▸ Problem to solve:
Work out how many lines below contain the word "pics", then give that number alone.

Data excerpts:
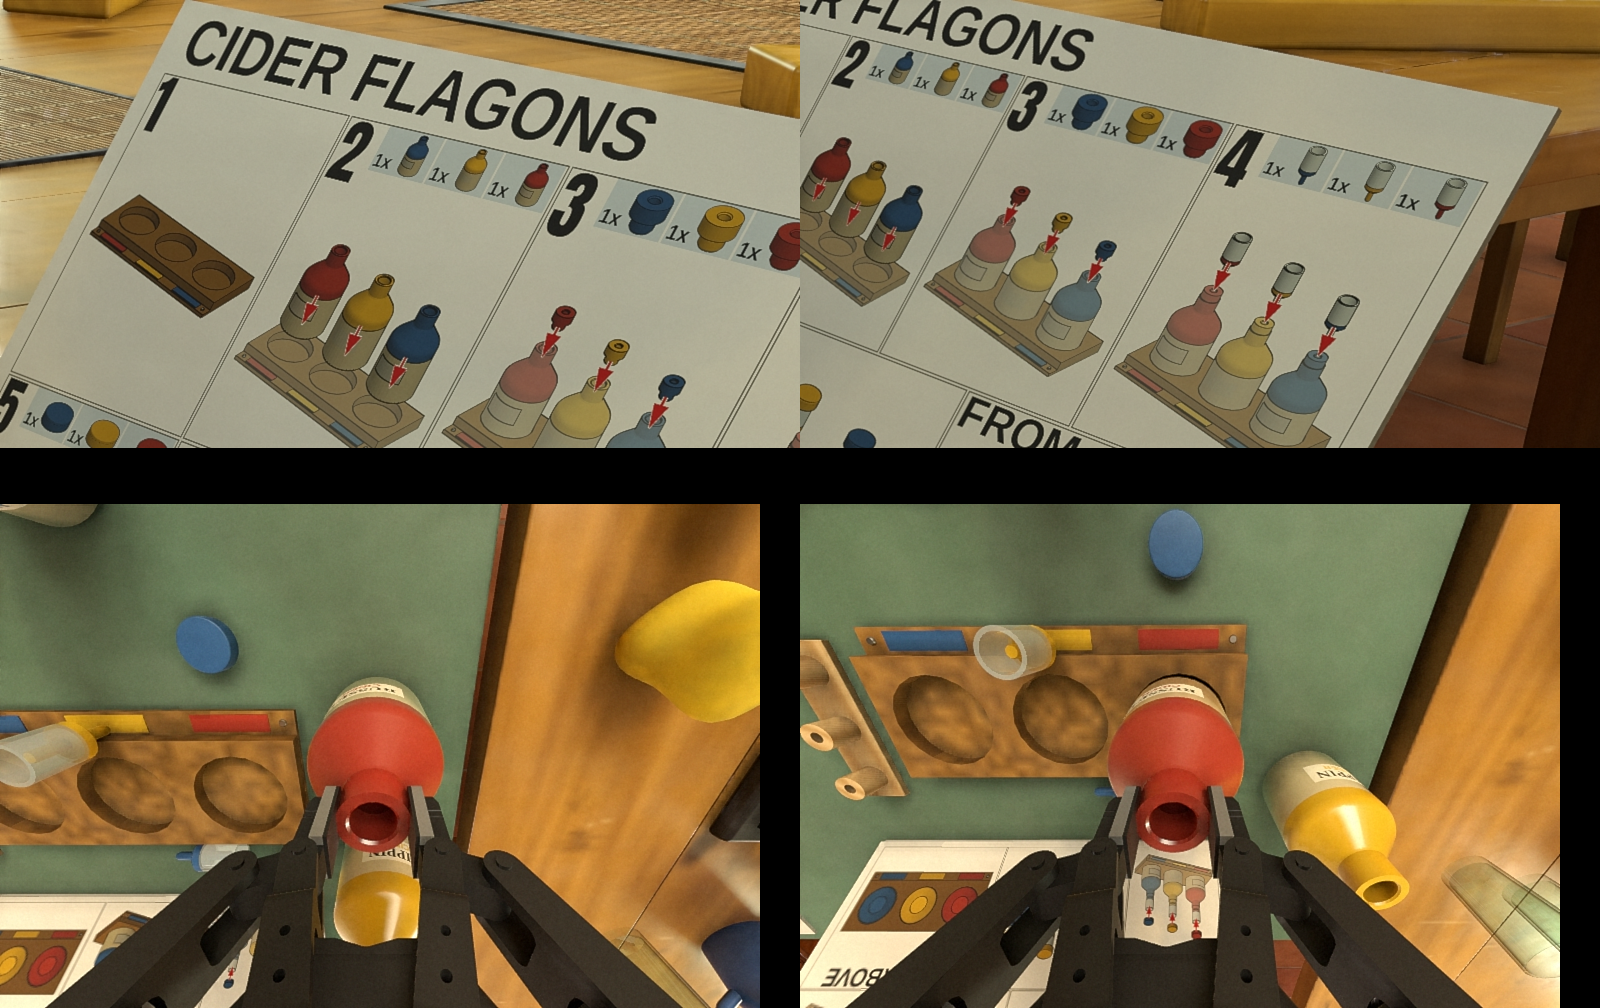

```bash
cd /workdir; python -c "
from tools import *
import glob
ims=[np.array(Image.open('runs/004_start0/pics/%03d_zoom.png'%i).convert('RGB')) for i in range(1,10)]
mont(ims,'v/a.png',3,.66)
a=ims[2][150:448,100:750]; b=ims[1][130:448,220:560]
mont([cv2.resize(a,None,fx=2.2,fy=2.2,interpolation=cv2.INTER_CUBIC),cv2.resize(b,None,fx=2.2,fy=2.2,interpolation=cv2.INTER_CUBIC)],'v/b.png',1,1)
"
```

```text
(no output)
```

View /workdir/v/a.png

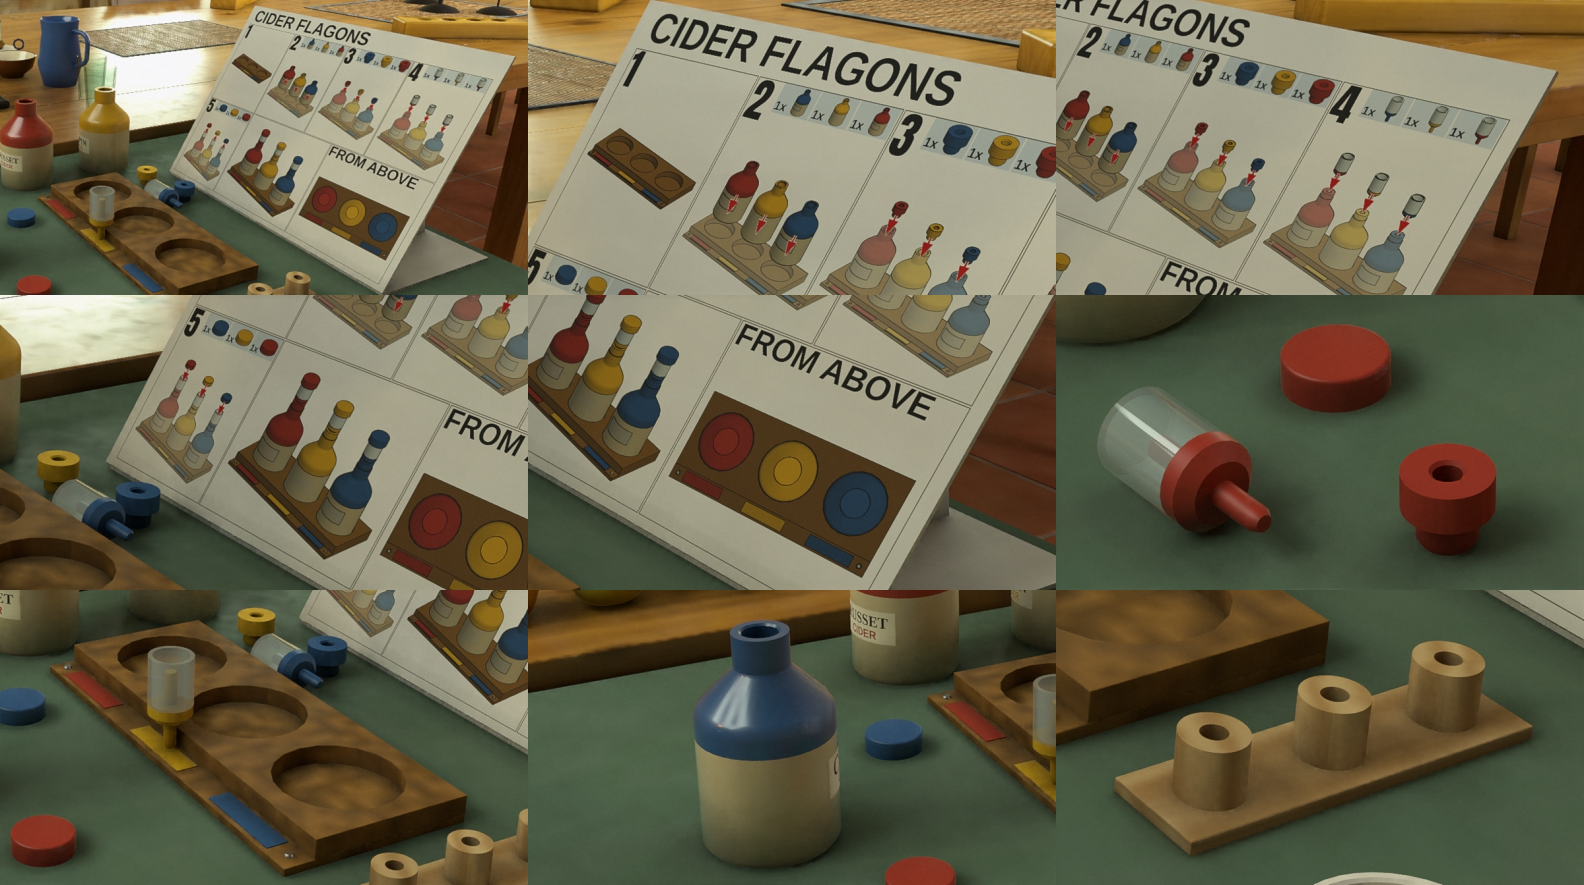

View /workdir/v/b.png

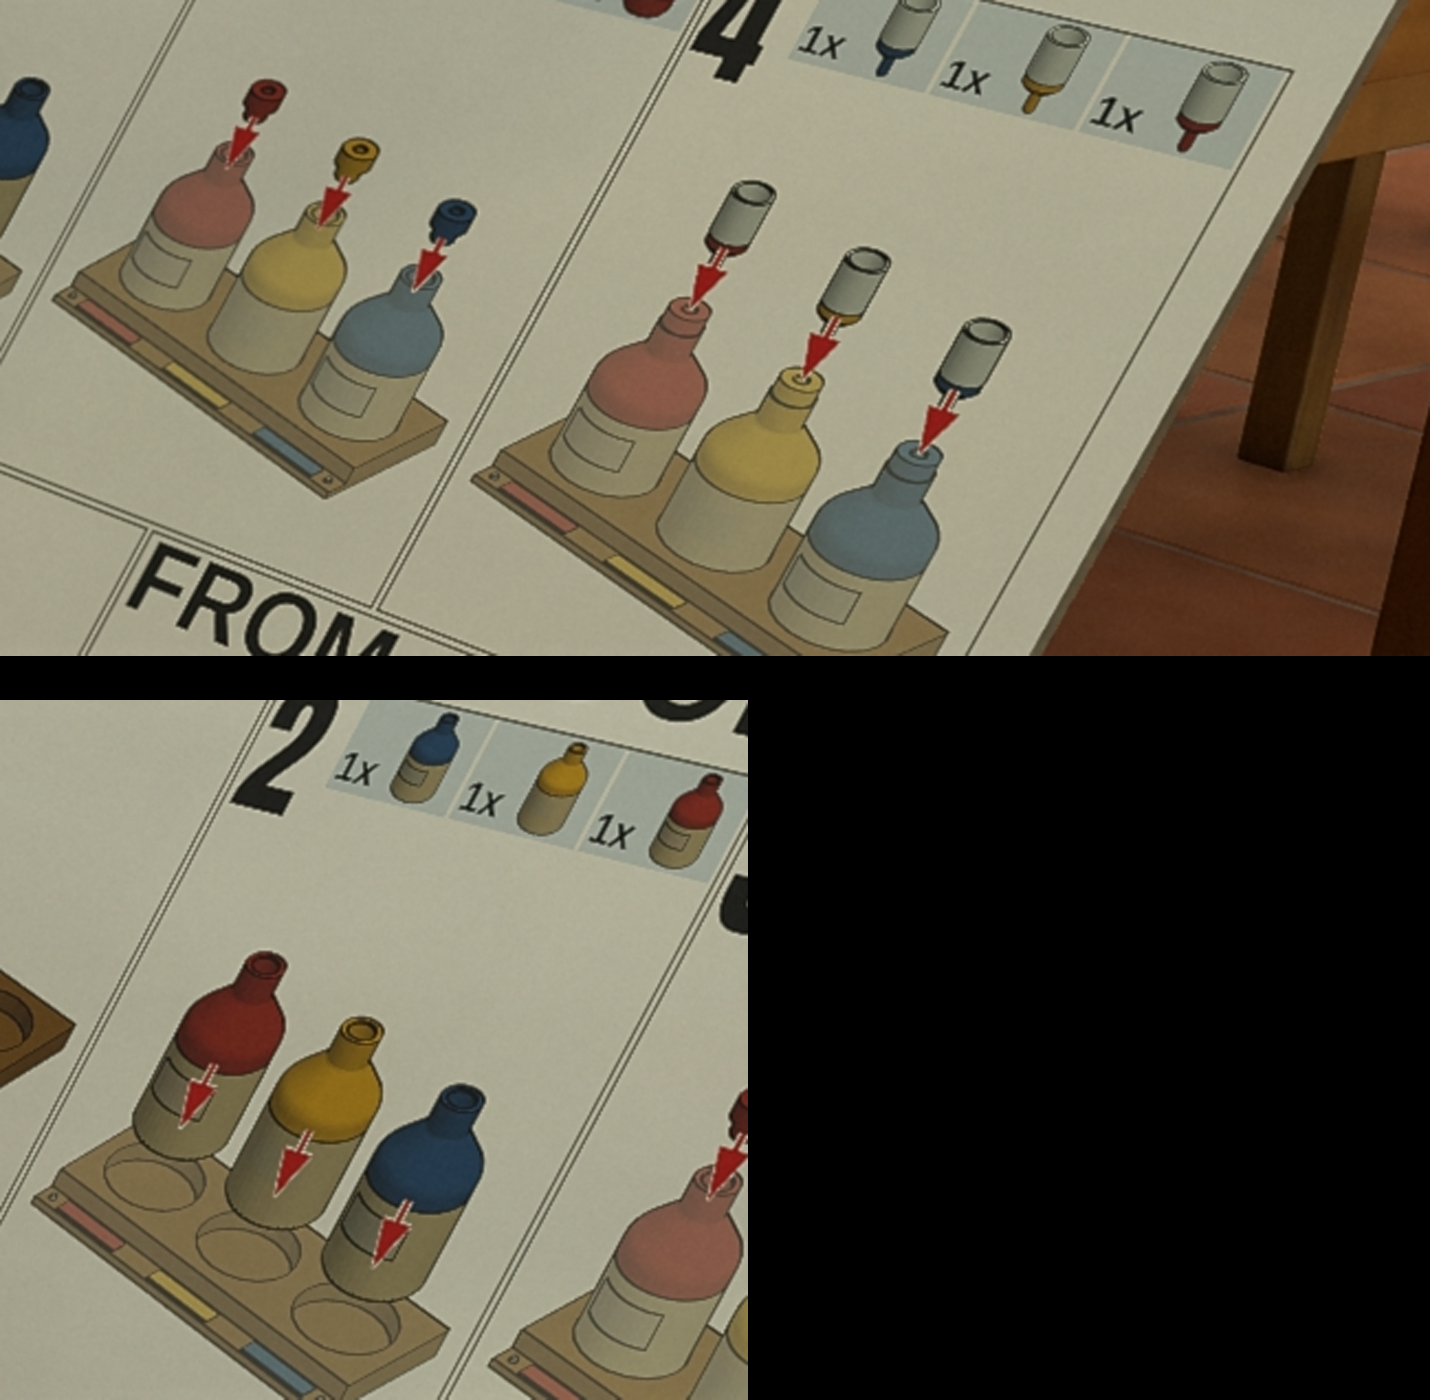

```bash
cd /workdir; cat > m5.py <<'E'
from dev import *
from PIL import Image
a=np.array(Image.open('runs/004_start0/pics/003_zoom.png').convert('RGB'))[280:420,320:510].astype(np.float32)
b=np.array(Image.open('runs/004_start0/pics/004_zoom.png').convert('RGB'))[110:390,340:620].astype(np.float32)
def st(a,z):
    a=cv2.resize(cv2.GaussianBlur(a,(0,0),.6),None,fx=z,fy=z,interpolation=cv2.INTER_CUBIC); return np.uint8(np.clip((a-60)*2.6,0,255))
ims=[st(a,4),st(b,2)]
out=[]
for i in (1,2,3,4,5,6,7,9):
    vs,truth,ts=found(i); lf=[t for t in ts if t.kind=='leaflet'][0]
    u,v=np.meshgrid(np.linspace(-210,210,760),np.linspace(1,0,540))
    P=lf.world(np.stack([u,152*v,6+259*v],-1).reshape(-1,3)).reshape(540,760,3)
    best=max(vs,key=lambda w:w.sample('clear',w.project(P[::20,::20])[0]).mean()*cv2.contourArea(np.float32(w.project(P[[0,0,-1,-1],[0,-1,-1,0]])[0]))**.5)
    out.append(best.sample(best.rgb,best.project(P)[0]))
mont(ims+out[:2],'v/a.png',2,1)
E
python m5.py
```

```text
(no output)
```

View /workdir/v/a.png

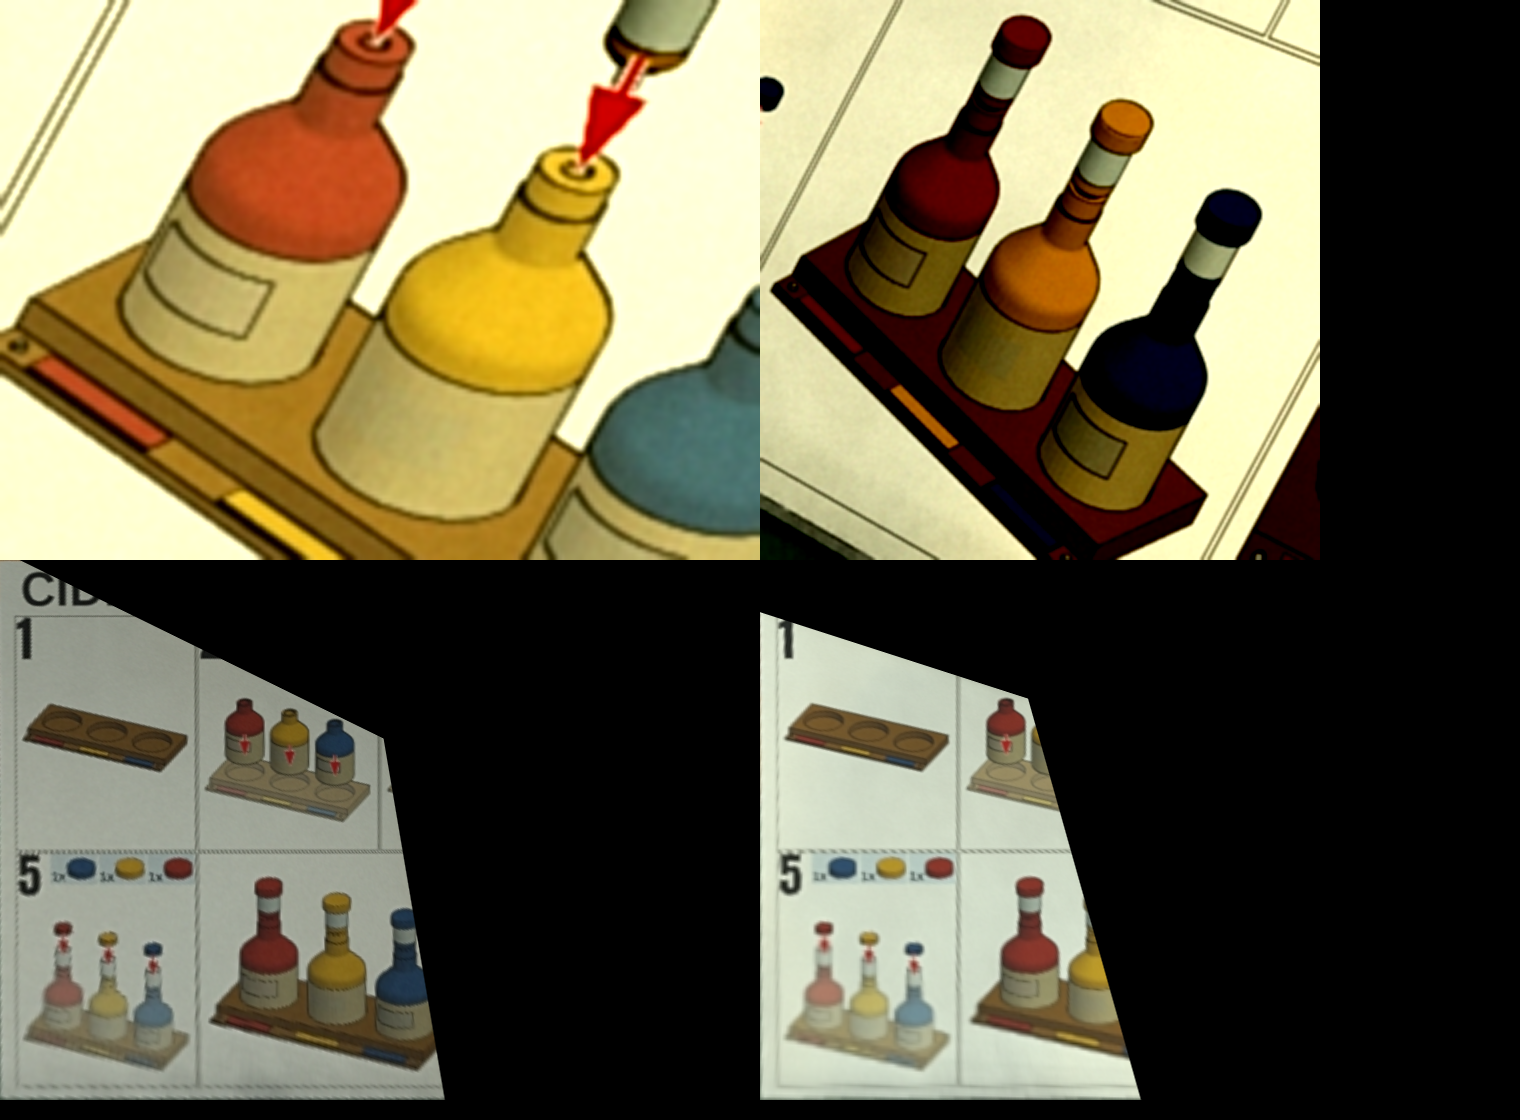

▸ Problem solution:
3